Bloom, et al, (2006) conducted a randomized impact evaluation of the program and found that contracting generally tended to improve outcomes specifically targeted in contracts, with “contracting out” being the more successful of the two models. At the same time, subjective evaluations from patients worsened considerably. The authors attribute this worsening to substantial reductions in treatments such as glucose drips that are popular among patients. After 2003 contracting was expanded to more Operational Districts.
In addition to its effects on quality, contracting has implications for health financing because it changes the structure of financial management within operational districts. Bloom, et al. (2006) found that contracting out increased public health funding and decreased individuals’ out-of-pocket spending on curative (non-preventive) care. The net effect of contracting out on total healthcare spending was neutral or slightly negative.
1.10 Health Equity Funds
Health Equity Funds (HEFs) are programs (usually sponsored by international donors) that provide free or nearly-free insurance to the poor. Unlike user-fee exemption system, in which hospitals were responsible for covering costs of exempt patients, and much like health insurance, Equity Funds typically pay facilities directly for services provided to their members. Participation in a HEF is usually free, and health care services are paid in full by the Equity Fund, though some funds require a small co-payment. HEFs choose members based on need, with each fund using its own selection criteria. The emerging norm in choosing HEF members, however, is to conduct a simple baseline wealth survey to identify the poor (a process commonly referred to as “pre-identification” in Cambodia) and then post the list of proposed Equity Fund members in the village for the community to review and amend as they see fit.

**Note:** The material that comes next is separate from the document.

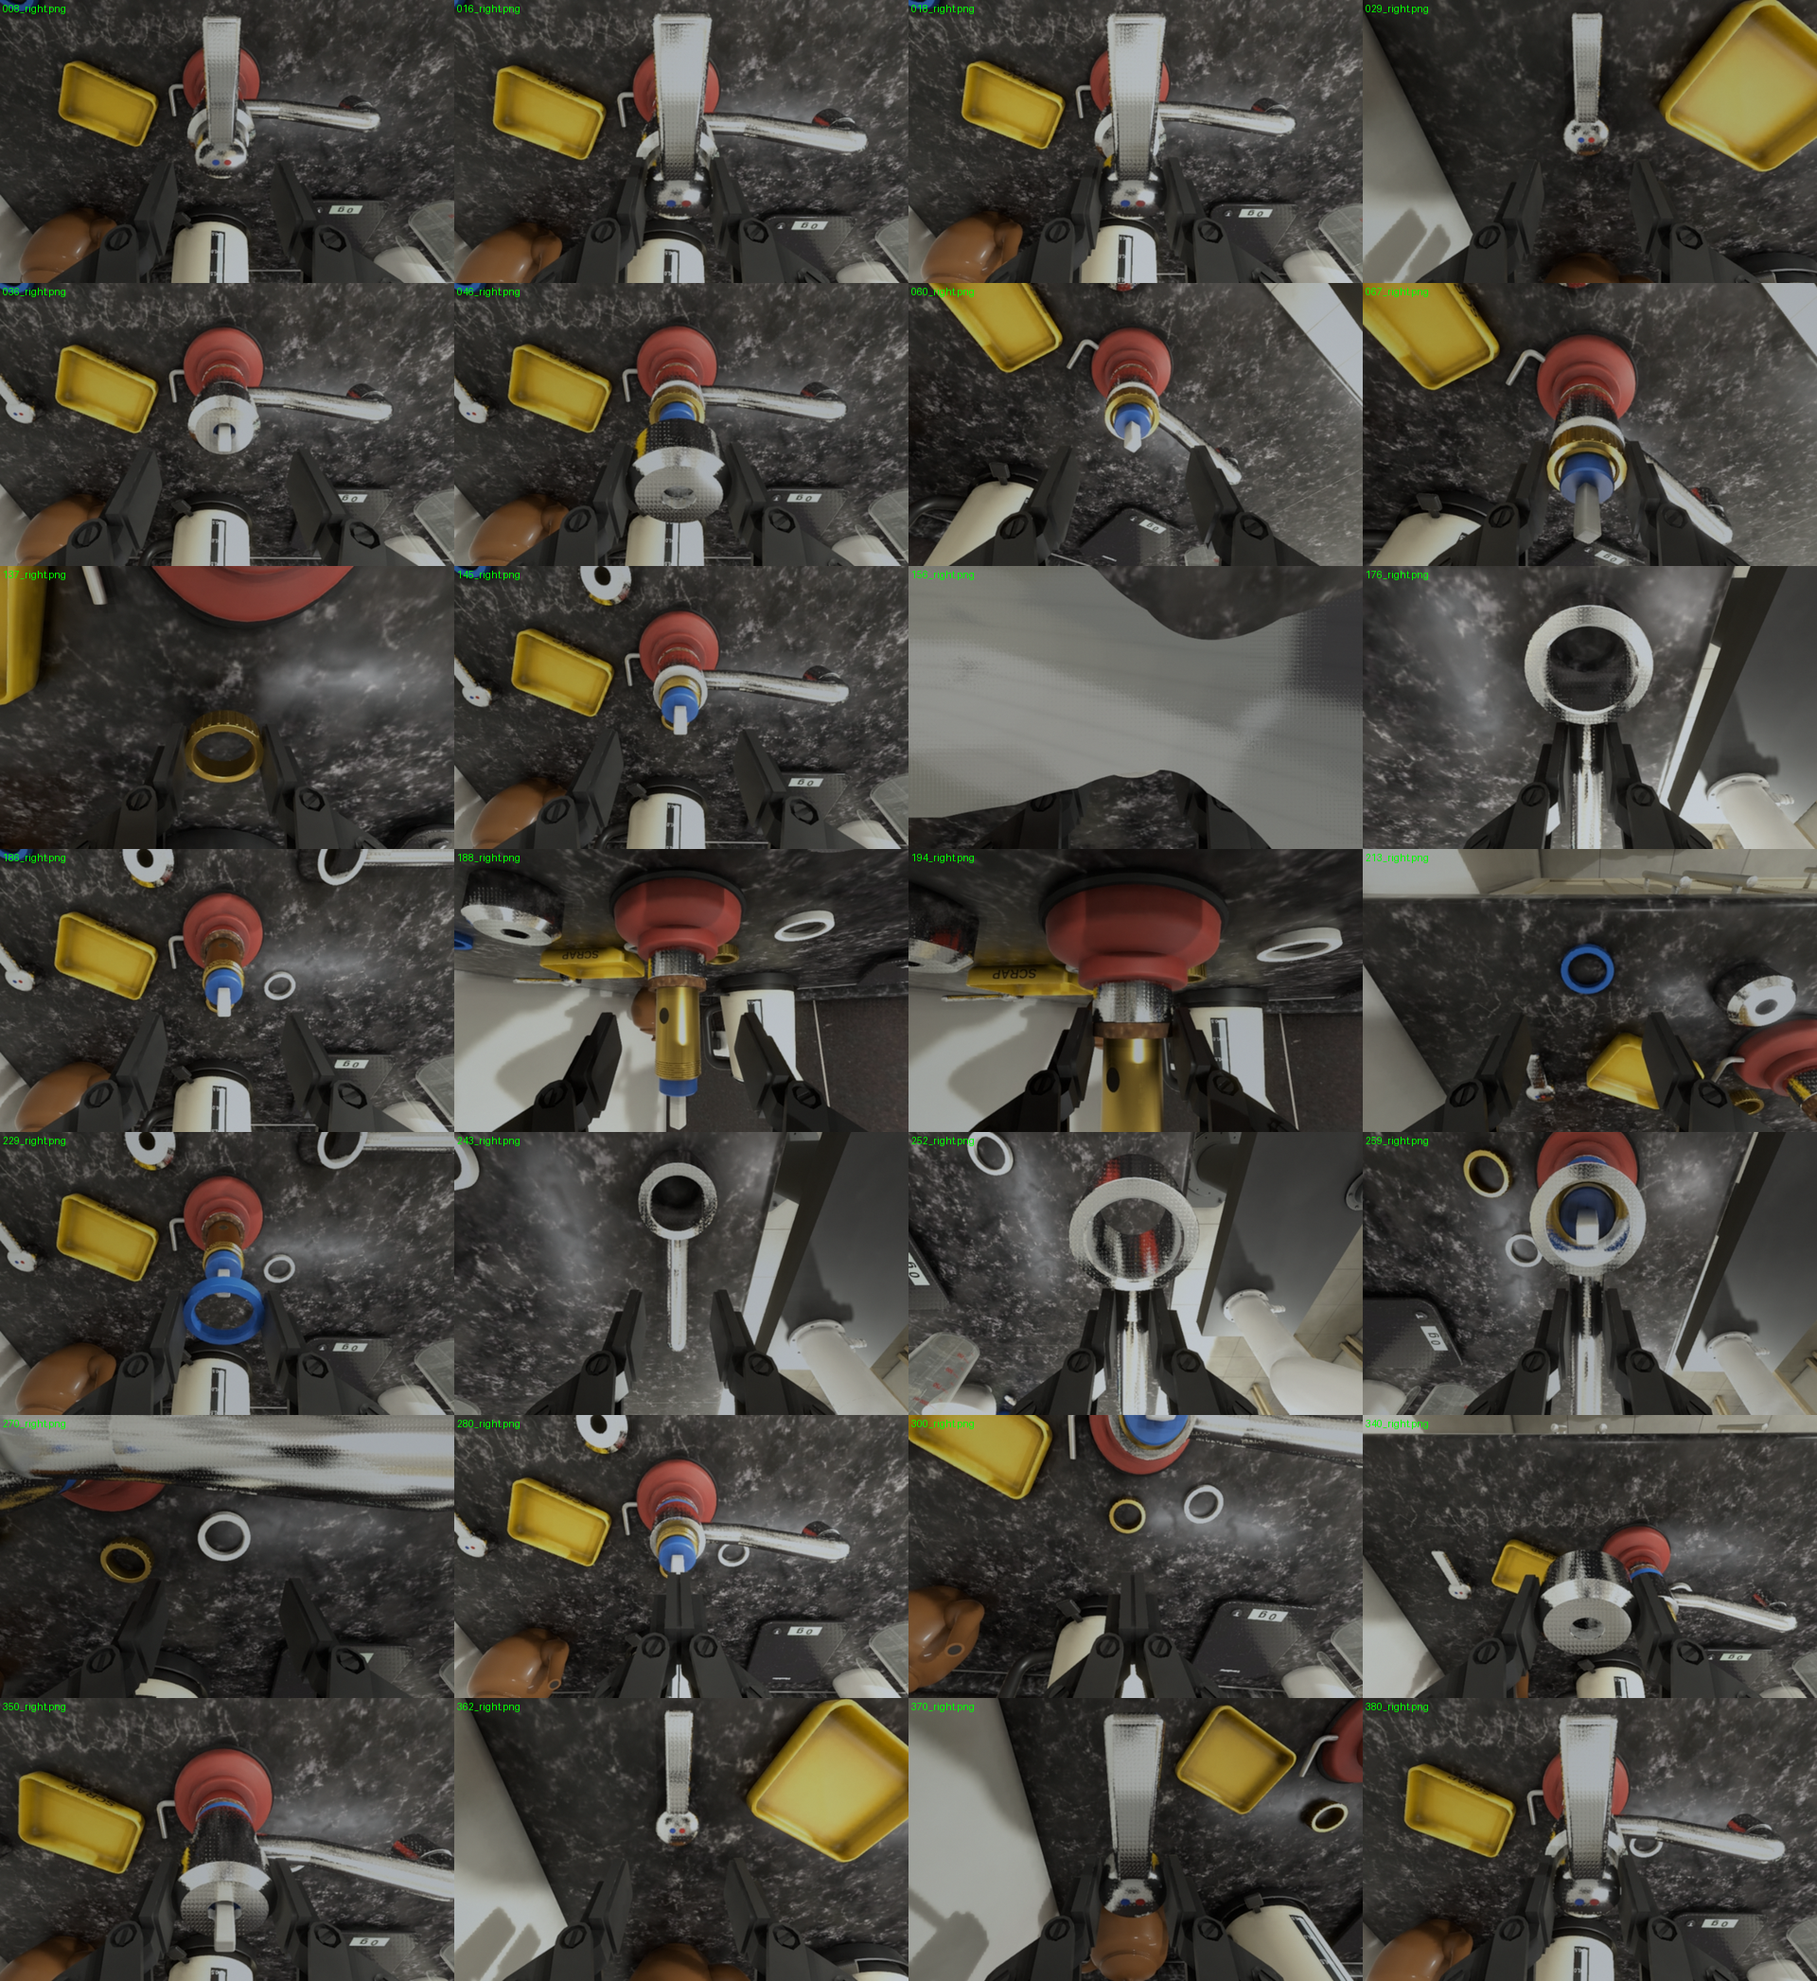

Health Equity Funds were first introduced in Cambodia in 2000 by Médecins Sans Frontières to complement a new performance-based financing scheme. The HEF component of the scheme quickly became recognized in its own right as an effective way to ensure that poor people would have access to the public healthcare system (Noirhomme et al, 2007). HEFs have become a popular solution to providing access to health services for the poorest and are quickly replacing the old user-fee exemption system in ODs throughout the country. In late 2006, there were 26 hospital-based HEFs operating in Cambodia (Noirhomme et al, 2007).
1.11 Community-Based Health Insurance (CBHI)
The term CBHI is used interchangeably with the term micro-health insurance (or health micro-insurance). A typical CBHI operates much like a traditional health insurance scheme, except that they are structured to meet the needs of a specific group of customers—usually poorer members of communities, who often receive inadequate health care. Plans are typically cheaper and simpler (e.g. the same premium is charged to all clients, straightforward rules governing what is and is not covered) than standard health insurance plans. Although it is an old concept, CBHI products are relatively new in the developing world. Coverage is still limited but is growing quickly. (Tabor, 2005; Roth, McCord and Liber, 2007) In early 2006, five CBHI schemes were in operation in different parts of Cambodia (four of which were run by GRET), but seven more were being developed (Annear et al, 2006).